Итак, друзья мои, вы видите, что религия дает нам то, чего не может дать философия: она показывает, что небо и счастливым и несчастным воздает по справедливости, поровну распределяет радости среди людей. Богатым и бедным равно сулит она блаженство в загробной жизни, и тем и другим подает надежду, но если богатым дано преимущество наслаждаться счастьем на земле, то бедным дарована бесконечная радость сравнивать былые страдания с вечным блаженством; и если преимущество это даже и покажется малым, то все же, будучи вечным, самой длительностью действия своего оно может равняться с временным, пусть и более явственно ощутимым счастьем великих мира сего.

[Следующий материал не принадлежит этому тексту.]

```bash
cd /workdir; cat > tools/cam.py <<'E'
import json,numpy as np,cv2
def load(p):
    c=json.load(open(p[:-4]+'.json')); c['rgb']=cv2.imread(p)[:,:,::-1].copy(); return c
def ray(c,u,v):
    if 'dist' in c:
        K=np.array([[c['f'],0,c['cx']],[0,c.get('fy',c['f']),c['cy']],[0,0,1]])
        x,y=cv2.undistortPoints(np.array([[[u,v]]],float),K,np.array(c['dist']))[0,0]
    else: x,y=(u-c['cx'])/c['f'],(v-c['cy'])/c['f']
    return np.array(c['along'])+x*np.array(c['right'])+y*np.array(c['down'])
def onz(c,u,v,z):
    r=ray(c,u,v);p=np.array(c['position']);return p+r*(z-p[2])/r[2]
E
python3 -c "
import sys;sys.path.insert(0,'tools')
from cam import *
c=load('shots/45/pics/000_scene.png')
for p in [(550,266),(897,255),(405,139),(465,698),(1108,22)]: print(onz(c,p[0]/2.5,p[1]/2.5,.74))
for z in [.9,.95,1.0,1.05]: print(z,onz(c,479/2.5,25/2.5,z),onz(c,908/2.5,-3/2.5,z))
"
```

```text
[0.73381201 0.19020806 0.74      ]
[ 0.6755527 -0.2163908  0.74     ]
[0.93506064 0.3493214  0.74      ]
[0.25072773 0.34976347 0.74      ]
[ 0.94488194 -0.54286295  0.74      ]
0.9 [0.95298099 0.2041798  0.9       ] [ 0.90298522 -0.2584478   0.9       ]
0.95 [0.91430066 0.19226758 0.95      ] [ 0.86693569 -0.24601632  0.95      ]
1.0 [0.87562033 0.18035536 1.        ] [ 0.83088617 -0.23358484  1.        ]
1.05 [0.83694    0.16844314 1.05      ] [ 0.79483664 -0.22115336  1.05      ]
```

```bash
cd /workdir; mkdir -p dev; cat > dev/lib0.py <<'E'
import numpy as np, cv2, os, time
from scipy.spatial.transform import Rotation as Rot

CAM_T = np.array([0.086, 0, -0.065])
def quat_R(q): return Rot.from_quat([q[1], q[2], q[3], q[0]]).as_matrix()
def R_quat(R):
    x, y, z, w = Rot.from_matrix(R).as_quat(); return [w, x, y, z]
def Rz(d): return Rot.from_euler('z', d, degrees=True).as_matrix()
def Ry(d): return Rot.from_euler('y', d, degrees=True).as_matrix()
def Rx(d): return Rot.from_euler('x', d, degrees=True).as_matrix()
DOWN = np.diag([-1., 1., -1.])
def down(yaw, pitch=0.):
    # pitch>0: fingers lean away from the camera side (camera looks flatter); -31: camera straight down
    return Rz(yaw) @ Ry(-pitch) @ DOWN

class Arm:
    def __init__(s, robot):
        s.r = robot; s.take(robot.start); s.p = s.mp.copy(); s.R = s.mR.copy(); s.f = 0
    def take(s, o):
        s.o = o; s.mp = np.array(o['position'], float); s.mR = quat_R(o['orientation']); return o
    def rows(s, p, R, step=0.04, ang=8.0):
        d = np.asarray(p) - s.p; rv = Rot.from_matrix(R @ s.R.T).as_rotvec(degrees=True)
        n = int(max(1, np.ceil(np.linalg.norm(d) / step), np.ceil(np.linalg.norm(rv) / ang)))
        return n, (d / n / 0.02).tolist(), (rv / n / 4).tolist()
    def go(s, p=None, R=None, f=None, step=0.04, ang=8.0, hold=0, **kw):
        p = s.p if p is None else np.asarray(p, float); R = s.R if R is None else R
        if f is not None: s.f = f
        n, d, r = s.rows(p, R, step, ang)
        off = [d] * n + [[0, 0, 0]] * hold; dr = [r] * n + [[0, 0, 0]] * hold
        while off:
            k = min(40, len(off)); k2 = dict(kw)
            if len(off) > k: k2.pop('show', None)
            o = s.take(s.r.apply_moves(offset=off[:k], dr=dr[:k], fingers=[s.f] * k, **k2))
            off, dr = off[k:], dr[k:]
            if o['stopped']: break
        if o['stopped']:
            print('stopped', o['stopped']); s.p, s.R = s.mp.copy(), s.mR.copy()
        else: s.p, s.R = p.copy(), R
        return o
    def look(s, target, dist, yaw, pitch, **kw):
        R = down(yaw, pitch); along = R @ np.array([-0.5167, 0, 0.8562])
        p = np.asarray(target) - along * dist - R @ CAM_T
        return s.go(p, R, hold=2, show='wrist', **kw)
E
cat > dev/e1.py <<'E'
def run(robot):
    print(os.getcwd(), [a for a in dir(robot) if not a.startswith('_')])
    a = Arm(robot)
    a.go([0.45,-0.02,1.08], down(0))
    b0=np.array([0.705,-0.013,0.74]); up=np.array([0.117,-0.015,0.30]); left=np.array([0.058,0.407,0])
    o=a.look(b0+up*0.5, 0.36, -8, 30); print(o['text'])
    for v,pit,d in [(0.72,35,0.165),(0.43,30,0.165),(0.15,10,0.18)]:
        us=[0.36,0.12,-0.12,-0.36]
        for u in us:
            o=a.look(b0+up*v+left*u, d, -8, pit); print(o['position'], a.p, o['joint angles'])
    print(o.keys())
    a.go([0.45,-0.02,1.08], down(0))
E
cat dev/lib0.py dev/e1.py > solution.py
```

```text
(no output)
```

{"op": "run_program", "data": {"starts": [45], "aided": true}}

Таковы утешения, которые даруются несчастным и которые возвышают их над остальным человечеством; во всем же прочем они унижены перед своими братьями. Кто хочет познать страдания бедных, должен сам испытать их жизнь на себе и многое претерпеть. Разглагольствовать же о земных преимуществах бедных – это повторять заведомую и никому не нужную ложь. Те, у кого есть самое необходимое, не могут почитаться бедными, а кто лишен самого необходимого – бесспорно несчастен. Да, да, друзья мои, конечно, мы с вами несчастные люди! Никакие потуги самого утонченного воображения не могут заглушить муки голода, придать ароматную свежесть тяжкому воздуху сырой темницы, смягчить страдания разбитого сердца. Пусть философ, покоясь на своем мягком ложе, уверяет нас, что мы можем противостоять всему этому. Увы! Усилие, с которым мы пытаемся превозмочь наши страдания, и есть величайшее страдание из всех. Смерть – пустяки, и всякий в состоянии перенести ее, но муки, муки ужасны, их не может выдержать никто.

Итак, друзья мои, для нас с вами надежда на небесное блаженство особенно драгоценна, ибо если бы мы рассчитывали на одни земные радости, то были бы воистину несчастными. Я кидаю взор на эти мрачные стены, выстроенные не только для того, чтобы держать нас в неволе, но и для того, чтобы вселять ужас в наши сердца, на этот свет, служащий для того лишь, чтобы показать нам всю мерзость темницы, в которой мы томимся, на кандалы, которые одни из нас носят вследствие деспотического произвола, другие – как наказание за содеянное преступление; я оглядываю все эти изможденные лица, я слышу кругом себя стенания – о друзья мои, какое же счастье очутиться на небе после всего этого! Лететь сквозь сферы, чистые и прозрачные… нежиться в лучах вечного блаженства… петь бесконечные хвалебные гимны… не знать над собой начальника, который грозил бы нам и насмехался над нами, и взирать лишь на воплощенное добро – когда подумаю обо всем этом, смерть начинает казаться мне гонцом, несущим благую весть, и, как на самый надежный посох, готов опереться я на самую острую стрелу в ее колчане! Есть ли что-нибудь в жизни, ради чего стоило бы жить? Монархи в дворцах своих и те должны бы страстно желать поскорее приобщиться к этим благам; как же нам, со смиренной нашей долей, не тосковать по ним всеми силами своей души?